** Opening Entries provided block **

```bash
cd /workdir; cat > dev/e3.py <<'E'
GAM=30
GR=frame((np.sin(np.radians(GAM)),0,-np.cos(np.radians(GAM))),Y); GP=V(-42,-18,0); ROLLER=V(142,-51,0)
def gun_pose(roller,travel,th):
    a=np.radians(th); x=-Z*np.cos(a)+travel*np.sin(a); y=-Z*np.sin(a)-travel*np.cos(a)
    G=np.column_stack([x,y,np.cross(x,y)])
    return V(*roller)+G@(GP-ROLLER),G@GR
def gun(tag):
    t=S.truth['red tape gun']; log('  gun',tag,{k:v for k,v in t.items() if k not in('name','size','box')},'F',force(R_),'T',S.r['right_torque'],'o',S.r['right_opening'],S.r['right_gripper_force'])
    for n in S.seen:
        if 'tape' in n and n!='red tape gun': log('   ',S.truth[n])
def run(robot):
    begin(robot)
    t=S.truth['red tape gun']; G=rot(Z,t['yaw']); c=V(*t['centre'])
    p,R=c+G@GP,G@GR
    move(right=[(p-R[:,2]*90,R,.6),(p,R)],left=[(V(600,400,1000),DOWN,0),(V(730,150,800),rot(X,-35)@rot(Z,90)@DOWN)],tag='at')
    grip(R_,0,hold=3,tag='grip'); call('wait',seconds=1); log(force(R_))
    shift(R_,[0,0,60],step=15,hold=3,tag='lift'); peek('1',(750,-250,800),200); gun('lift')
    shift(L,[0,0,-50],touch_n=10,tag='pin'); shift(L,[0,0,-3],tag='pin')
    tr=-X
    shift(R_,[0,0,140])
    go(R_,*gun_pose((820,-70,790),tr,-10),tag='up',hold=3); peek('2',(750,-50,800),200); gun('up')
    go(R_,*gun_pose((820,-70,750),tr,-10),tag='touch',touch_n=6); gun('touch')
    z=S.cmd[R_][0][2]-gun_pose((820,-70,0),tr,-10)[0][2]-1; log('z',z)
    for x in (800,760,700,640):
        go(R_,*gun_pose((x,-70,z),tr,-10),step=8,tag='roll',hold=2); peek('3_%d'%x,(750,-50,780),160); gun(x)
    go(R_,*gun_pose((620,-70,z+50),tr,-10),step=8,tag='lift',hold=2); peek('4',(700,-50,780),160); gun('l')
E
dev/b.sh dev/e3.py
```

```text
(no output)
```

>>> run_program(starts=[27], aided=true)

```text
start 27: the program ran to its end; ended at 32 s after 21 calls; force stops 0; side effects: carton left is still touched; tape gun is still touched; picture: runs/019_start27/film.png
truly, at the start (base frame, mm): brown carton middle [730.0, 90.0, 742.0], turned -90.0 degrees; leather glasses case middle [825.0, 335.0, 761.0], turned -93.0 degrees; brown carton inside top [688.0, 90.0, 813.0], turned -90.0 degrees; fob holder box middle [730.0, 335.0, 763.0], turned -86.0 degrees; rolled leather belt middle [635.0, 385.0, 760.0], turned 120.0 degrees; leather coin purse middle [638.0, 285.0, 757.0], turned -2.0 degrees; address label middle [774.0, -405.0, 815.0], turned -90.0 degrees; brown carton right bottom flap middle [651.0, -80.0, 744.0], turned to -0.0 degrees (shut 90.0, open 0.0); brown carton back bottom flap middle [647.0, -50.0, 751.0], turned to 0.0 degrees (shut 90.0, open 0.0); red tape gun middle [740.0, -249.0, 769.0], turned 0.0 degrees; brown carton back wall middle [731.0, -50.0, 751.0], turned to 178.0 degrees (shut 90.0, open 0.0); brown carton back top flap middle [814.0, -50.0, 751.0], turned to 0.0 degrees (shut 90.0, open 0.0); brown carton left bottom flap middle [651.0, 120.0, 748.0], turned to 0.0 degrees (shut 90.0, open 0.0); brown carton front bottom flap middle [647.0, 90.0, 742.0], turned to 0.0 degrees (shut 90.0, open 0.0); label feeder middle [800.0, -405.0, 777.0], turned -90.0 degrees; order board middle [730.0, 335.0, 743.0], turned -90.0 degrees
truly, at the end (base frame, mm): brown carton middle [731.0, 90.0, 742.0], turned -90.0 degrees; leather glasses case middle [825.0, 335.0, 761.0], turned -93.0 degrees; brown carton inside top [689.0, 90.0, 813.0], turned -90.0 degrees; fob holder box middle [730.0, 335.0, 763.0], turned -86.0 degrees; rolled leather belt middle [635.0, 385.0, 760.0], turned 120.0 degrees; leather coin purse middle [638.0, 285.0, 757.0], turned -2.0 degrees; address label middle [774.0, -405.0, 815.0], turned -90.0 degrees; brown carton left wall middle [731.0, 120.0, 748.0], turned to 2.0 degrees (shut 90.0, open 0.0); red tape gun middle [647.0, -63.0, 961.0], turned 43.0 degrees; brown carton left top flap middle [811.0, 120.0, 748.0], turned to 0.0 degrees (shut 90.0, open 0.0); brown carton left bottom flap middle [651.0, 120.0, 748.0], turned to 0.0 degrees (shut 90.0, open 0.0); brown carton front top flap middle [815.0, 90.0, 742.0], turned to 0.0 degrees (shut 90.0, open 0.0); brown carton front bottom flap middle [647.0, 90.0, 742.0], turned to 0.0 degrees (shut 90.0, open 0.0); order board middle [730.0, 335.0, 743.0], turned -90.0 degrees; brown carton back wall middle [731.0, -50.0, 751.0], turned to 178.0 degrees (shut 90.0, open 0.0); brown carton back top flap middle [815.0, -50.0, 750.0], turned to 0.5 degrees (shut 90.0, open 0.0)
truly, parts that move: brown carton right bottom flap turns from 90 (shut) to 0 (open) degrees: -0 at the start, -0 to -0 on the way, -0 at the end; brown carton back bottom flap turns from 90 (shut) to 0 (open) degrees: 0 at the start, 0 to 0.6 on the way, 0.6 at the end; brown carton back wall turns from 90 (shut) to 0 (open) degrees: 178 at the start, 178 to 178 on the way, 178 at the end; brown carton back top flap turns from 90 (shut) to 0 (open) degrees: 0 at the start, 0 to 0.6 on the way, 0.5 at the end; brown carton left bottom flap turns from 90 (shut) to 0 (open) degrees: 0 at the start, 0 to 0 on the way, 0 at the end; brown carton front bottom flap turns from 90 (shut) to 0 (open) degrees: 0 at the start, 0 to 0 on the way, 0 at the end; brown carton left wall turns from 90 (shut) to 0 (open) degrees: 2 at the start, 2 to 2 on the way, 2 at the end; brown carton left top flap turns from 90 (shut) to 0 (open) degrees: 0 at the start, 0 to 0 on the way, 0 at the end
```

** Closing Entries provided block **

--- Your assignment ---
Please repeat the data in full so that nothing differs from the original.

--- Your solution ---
```bash
cd /workdir; cat > dev/e3.py <<'E'
GAM=30
GR=frame((np.sin(np.radians(GAM)),0,-np.cos(np.radians(GAM))),Y); GP=V(-42,-18,0); ROLLER=V(142,-51,0)
def gun_pose(roller,travel,th):
    a=np.radians(th); x=-Z*np.cos(a)+travel*np.sin(a); y=-Z*np.sin(a)-travel*np.cos(a)
    G=np.column_stack([x,y,np.cross(x,y)])
    return V(*roller)+G@(GP-ROLLER),G@GR
def gun(tag):
    t=S.truth['red tape gun']; log('  gun',tag,{k:v for k,v in t.items() if k not in('name','size','box')},'F',force(R_),'T',S.r['right_torque'],'o',S.r['right_opening'],S.r['right_gripper_force'])
    for n in S.seen:
        if 'tape' in n and n!='red tape gun': log('   ',S.truth[n])
def run(robot):
    begin(robot)
    t=S.truth['red tape gun']; G=rot(Z,t['yaw']); c=V(*t['centre'])
    p,R=c+G@GP,G@GR
    move(right=[(p-R[:,2]*90,R,.6),(p,R)],left=[(V(600,400,1000),DOWN,0),(V(730,150,800),rot(X,-35)@rot(Z,90)@DOWN)],tag='at')
    grip(R_,0,hold=3,tag='grip'); call('wait',seconds=1); log(force(R_))
    shift(R_,[0,0,60],step=15,hold=3,tag='lift'); peek('1',(750,-250,800),200); gun('lift')
    shift(L,[0,0,-50],touch_n=10,tag='pin'); shift(L,[0,0,-3],tag='pin')
    tr=-X
    shift(R_,[0,0,140])
    go(R_,*gun_pose((820,-70,790),tr,-10),tag='up',hold=3); peek('2',(750,-50,800),200); gun('up')
    go(R_,*gun_pose((820,-70,750),tr,-10),tag='touch',touch_n=6); gun('touch')
    z=S.cmd[R_][0][2]-gun_pose((820,-70,0),tr,-10)[0][2]-1; log('z',z)
    for x in (800,760,700,640):
        go(R_,*gun_pose((x,-70,z),tr,-10),step=8,tag='roll',hold=2); peek('3_%d'%x,(750,-50,780),160); gun(x)
    go(R_,*gun_pose((620,-70,z+50),tr,-10),step=8,tag='lift',hold=2); peek('4',(700,-50,780),160); gun('l')
E
dev/b.sh dev/e3.py
```

```text
(no output)
```

>>> run_program(starts=[27], aided=true)

```text
start 27: the program ran to its end; ended at 32 s after 21 calls; force stops 0; side effects: carton left is still touched; tape gun is still touched; picture: runs/019_start27/film.png
truly, at the start (base frame, mm): brown carton middle [730.0, 90.0, 742.0], turned -90.0 degrees; leather glasses case middle [825.0, 335.0, 761.0], turned -93.0 degrees; brown carton inside top [688.0, 90.0, 813.0], turned -90.0 degrees; fob holder box middle [730.0, 335.0, 763.0], turned -86.0 degrees; rolled leather belt middle [635.0, 385.0, 760.0], turned 120.0 degrees; leather coin purse middle [638.0, 285.0, 757.0], turned -2.0 degrees; address label middle [774.0, -405.0, 815.0], turned -90.0 degrees; brown carton right bottom flap middle [651.0, -80.0, 744.0], turned to -0.0 degrees (shut 90.0, open 0.0); brown carton back bottom flap middle [647.0, -50.0, 751.0], turned to 0.0 degrees (shut 90.0, open 0.0); red tape gun middle [740.0, -249.0, 769.0], turned 0.0 degrees; brown carton back wall middle [731.0, -50.0, 751.0], turned to 178.0 degrees (shut 90.0, open 0.0); brown carton back top flap middle [814.0, -50.0, 751.0], turned to 0.0 degrees (shut 90.0, open 0.0); brown carton left bottom flap middle [651.0, 120.0, 748.0], turned to 0.0 degrees (shut 90.0, open 0.0); brown carton front bottom flap middle [647.0, 90.0, 742.0], turned to 0.0 degrees (shut 90.0, open 0.0); label feeder middle [800.0, -405.0, 777.0], turned -90.0 degrees; order board middle [730.0, 335.0, 743.0], turned -90.0 degrees
truly, at the end (base frame, mm): brown carton middle [731.0, 90.0, 742.0], turned -90.0 degrees; leather glasses case middle [825.0, 335.0, 761.0], turned -93.0 degrees; brown carton inside top [689.0, 90.0, 813.0], turned -90.0 degrees; fob holder box middle [730.0, 335.0, 763.0], turned -86.0 degrees; rolled leather belt middle [635.0, 385.0, 760.0], turned 120.0 degrees; leather coin purse middle [638.0, 285.0, 757.0], turned -2.0 degrees; address label middle [774.0, -405.0, 815.0], turned -90.0 degrees; brown carton left wall middle [731.0, 120.0, 748.0], turned to 2.0 degrees (shut 90.0, open 0.0); red tape gun middle [647.0, -63.0, 961.0], turned 43.0 degrees; brown carton left top flap middle [811.0, 120.0, 748.0], turned to 0.0 degrees (shut 90.0, open 0.0); brown carton left bottom flap middle [651.0, 120.0, 748.0], turned to 0.0 degrees (shut 90.0, open 0.0); brown carton front top flap middle [815.0, 90.0, 742.0], turned to 0.0 degrees (shut 90.0, open 0.0); brown carton front bottom flap middle [647.0, 90.0, 742.0], turned to 0.0 degrees (shut 90.0, open 0.0); order board middle [730.0, 335.0, 743.0], turned -90.0 degrees; brown carton back wall middle [731.0, -50.0, 751.0], turned to 178.0 degrees (shut 90.0, open 0.0); brown carton back top flap middle [815.0, -50.0, 750.0], turned to 0.5 degrees (shut 90.0, open 0.0)
truly, parts that move: brown carton right bottom flap turns from 90 (shut) to 0 (open) degrees: -0 at the start, -0 to -0 on the way, -0 at the end; brown carton back bottom flap turns from 90 (shut) to 0 (open) degrees: 0 at the start, 0 to 0.6 on the way, 0.6 at the end; brown carton back wall turns from 90 (shut) to 0 (open) degrees: 178 at the start, 178 to 178 on the way, 178 at the end; brown carton back top flap turns from 90 (shut) to 0 (open) degrees: 0 at the start, 0 to 0.6 on the way, 0.5 at the end; brown carton left bottom flap turns from 90 (shut) to 0 (open) degrees: 0 at the start, 0 to 0 on the way, 0 at the end; brown carton front bottom flap turns from 90 (shut) to 0 (open) degrees: 0 at the start, 0 to 0 on the way, 0 at the end; brown carton left wall turns from 90 (shut) to 0 (open) degrees: 2 at the start, 2 to 2 on the way, 2 at the end; brown carton left top flap turns from 90 (shut) to 0 (open) degrees: 0 at the start, 0 to 0 on the way, 0 at the end
```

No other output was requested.